Here is an example dataset. The actual dataset can exceed 200,000 records.
labno name sex dob id location sample_date
1 John A M 12/07/1969 12345 A 12/05/2112
2 John B M 10/01/1964 54321 B 6/12/2010
3 James M 30/08/1958 87878 A 30/04/2012
4 James M 30/08/1958 45454 B 29/04/2012
5 Peter M 12/05/1935 33322 C 15/07/2011
6 John A M 12/07/1969 12345 A 14/05/2012
7 Peter M 12/05/1935 33322 A 23/03/2011
8 Jack M 5/12/1921 65655 B 15/08/2011
9 Jill F 6/08/1986 65459 A 16/02/2012
10 Julie F 4/03/1992 41211 C 15/09/2011
11 Angela F 1/10/1977 12345 A 23/10/2006
12 Mark A M 1/06/1955 56465 C 4/04/2011
13 Mark A M 1/06/1955 45456 C 3/04/2011
14 Mark B M 9/12/1984 55544 A 13/09/2012
15 Mark B M 9/12/1984 55544 A 1/01/2012
Unique persons are those with the same name and dob. For example John A, James, Mark A, and Mark B are unique persons. Mark A however has different id values.
I normally use R for the procedure and generate a list of dataframes based on the name/dob combination and sort each dataframe by sample_date. I then would use a list apply function to determine if the difference in date between the fist and last index within each dataframe to return the oldest if it was less than 8 weeks from the most recent date. It takes forever.
I would welcome a few pointers as to how I might attempt this with python/pandas. I started by making a MultiIndex with name/dob/id. The structure looks like what I want. What I need to do is try applying some of the functions I use in R to select out the rows I need.
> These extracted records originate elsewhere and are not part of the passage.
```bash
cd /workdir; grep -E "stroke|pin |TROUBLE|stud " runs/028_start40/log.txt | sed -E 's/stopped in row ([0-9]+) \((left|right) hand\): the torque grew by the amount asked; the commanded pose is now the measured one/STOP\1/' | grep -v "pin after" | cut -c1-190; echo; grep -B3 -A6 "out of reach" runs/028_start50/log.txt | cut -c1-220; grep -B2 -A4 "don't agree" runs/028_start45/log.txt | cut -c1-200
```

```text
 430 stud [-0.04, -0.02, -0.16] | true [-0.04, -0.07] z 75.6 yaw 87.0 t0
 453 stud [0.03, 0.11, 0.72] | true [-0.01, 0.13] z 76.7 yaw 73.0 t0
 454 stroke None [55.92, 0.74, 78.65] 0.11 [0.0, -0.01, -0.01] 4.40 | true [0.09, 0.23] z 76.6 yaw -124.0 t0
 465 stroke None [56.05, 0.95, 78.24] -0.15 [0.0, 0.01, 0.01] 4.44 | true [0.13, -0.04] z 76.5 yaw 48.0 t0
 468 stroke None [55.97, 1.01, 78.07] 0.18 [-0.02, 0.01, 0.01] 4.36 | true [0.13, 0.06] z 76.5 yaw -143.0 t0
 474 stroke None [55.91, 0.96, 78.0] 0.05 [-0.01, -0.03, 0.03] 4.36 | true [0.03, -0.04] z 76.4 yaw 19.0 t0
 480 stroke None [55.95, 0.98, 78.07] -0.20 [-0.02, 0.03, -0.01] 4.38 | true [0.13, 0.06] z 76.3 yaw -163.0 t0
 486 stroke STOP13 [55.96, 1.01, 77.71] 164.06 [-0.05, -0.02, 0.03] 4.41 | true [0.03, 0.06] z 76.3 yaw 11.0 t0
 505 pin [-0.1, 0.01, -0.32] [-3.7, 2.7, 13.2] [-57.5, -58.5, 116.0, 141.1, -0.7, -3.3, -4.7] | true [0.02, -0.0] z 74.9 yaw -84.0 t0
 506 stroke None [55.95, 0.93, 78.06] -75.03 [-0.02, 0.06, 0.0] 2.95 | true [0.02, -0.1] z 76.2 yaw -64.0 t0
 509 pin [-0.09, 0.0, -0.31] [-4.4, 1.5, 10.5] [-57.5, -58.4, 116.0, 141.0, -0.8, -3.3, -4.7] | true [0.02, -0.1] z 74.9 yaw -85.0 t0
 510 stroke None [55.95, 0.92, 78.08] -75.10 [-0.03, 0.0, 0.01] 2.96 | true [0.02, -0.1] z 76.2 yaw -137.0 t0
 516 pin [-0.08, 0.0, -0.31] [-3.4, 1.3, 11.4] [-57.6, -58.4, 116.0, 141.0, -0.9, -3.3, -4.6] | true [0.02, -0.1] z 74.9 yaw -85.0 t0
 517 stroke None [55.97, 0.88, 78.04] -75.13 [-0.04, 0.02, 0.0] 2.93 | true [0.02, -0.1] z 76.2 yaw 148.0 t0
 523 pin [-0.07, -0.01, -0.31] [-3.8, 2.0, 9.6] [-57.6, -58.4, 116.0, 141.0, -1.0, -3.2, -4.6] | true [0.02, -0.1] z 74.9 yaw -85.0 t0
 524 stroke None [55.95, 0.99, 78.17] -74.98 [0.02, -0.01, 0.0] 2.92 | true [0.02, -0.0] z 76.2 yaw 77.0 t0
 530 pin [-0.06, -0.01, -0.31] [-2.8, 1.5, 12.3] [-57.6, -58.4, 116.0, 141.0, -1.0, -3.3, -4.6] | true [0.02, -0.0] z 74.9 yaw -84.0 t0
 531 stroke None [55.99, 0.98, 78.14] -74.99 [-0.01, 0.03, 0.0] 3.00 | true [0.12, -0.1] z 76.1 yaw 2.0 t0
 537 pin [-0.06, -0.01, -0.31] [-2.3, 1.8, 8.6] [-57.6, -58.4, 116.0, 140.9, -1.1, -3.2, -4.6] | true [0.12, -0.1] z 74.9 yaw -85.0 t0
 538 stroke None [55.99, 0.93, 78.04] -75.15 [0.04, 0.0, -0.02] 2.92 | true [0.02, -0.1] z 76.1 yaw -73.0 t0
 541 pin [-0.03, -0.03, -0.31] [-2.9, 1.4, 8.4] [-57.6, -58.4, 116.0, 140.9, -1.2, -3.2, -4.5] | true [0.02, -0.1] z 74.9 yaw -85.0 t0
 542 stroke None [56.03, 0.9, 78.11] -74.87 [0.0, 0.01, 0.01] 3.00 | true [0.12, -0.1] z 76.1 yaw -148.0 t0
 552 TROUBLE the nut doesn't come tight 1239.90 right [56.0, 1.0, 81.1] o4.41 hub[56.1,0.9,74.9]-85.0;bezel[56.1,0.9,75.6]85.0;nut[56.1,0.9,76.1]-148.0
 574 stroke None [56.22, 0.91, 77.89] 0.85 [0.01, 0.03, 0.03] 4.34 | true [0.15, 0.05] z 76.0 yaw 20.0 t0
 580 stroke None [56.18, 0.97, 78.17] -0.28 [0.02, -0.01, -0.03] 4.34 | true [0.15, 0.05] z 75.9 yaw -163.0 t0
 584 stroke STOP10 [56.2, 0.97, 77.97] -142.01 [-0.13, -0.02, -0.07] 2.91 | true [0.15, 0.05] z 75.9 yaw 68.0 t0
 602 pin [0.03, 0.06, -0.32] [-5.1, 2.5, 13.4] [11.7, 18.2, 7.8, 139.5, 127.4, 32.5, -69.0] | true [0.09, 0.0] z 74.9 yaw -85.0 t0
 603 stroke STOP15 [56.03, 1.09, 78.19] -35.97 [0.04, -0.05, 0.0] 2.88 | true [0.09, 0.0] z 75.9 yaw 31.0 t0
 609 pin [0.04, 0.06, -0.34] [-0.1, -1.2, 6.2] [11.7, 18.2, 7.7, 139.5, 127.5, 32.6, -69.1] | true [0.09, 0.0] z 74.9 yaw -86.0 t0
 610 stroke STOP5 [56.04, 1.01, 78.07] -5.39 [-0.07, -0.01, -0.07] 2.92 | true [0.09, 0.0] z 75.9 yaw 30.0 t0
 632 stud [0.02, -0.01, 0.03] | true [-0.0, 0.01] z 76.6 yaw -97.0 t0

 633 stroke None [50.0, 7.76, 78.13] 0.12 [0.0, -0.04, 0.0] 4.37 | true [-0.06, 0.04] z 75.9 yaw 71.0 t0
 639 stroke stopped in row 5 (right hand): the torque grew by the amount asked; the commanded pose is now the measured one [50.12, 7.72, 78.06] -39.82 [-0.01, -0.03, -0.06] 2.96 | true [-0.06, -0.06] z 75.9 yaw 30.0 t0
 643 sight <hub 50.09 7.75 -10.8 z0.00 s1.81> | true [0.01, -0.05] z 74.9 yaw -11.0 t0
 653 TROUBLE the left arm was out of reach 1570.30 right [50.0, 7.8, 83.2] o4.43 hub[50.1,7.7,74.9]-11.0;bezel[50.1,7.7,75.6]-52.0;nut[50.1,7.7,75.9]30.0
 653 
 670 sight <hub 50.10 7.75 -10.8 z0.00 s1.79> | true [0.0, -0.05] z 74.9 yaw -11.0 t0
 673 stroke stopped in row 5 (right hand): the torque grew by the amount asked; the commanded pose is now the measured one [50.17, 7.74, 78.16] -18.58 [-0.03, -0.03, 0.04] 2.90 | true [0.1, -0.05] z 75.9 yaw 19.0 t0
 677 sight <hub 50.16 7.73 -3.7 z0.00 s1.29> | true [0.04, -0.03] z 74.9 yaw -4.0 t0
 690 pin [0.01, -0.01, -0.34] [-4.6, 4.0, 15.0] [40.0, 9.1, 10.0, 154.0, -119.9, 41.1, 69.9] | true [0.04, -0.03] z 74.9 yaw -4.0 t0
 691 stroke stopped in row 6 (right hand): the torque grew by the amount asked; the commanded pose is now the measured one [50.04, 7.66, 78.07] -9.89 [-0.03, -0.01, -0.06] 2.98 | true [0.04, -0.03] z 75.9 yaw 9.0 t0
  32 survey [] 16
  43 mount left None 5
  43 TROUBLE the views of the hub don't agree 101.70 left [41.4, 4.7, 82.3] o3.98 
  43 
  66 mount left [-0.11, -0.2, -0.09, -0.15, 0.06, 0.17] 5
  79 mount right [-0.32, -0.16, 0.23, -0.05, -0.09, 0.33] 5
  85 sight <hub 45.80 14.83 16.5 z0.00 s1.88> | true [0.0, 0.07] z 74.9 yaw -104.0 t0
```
I have tried selecting with df.xs() but I am not getting very far.
Here is a dictionary of the data that can be loaded easily into pandas (albeit with different column order).
{'dob': {0: '12/07/1969', 1: '10/01/1964', 2: '30/08/1958', 3:
'30/08/1958', 4: '12/05/1935', 5: '12/07/1969', 6: '12/05/1935',
7: '5/12/1921', 8: '6/08/1986', 9: '4/03/1992', 10: '1/10/1977',
11: '1/06/1955', 12: '1/06/1955', 13: '9/12/1984', 14:
'9/12/1984'}, 'id': {0: 12345, 1: 54321, 2: 87878, 3: 45454,
4: 33322, 5: 12345, 6: 33322, 7: 65655, 8: 65459, 9: 41211,
10: 12345, 11: 56465, 12: 45456, 13: 55544, 14: 55544},
'labno': {0: 1, 1: 2, 2: 3, 3: 4, 4: 5, 5: 6, 6: 7, 7:
8, 8: 9, 9: 10, 10: 11, 11: 12, 12: 13, 13: 14, 14: 15},
'location': {0: 'A', 1: 'B', 2: 'A', 3: 'B', 4: 'C', 5: 'A',
6: 'A', 7: 'B', 8: 'A', 9: 'C', 10: 'A', 11: 'C', 12: 'C',
13: 'A', 14: 'A'}, 'name': {0: 'John A', 1: 'John B', 2:
'James', 3: 'James', 4: 'Peter', 5: 'John A', 6: 'Peter', 7:
'Jack', 8: 'Jill', 9: 'Julie', 10: 'Angela', 11: 'Mark A',
12: 'Mark A', 13: 'Mark B', 14: 'Mark B'}, 'sample_date': {0:
'12/05/2112', 1: '6/12/2010', 2: '30/04/2012', 3: '29/04/2012',
4: '15/07/2011', 5: '14/05/2012', 6: '23/03/2011', 7:
'15/08/2011', 8: '16/02/2012', 9: '15/09/2011', 10:
'23/10/2006', 11: '4/04/2011', 12: '3/04/2011', 13:
'13/09/2012', 14: '1/01/2012'}, 'sex': {0: 'M', 1: 'M', 2: 'M',
3: 'M', 4: 'M', 5: 'M', 6: 'M', 7: 'M', 8: 'F', 9: 'F',
10: 'F', 11: 'M', 12: 'M', 13: 'M', 14: 'M'}}
I think what you might be looking for is
def differ(df):
delta = df.sample_date.diff().abs() # only care about magnitude
cond = delta.notnull() & (delta < np.timedelta64(8, 'W'))
return df[cond].max()
delta = df.groupby(['dob', 'name']).apply(differ)
Depending on whether or not you want to keep people who don't have more than 1 sample you can call delta.dropna(how='all') to remove them.
Note that I think you'll need numpy >= 1.7 for the timedelta64 comparison to work correctly, as there are a whole host of problems with timedelta64/datetime64 for numpy < 1.7.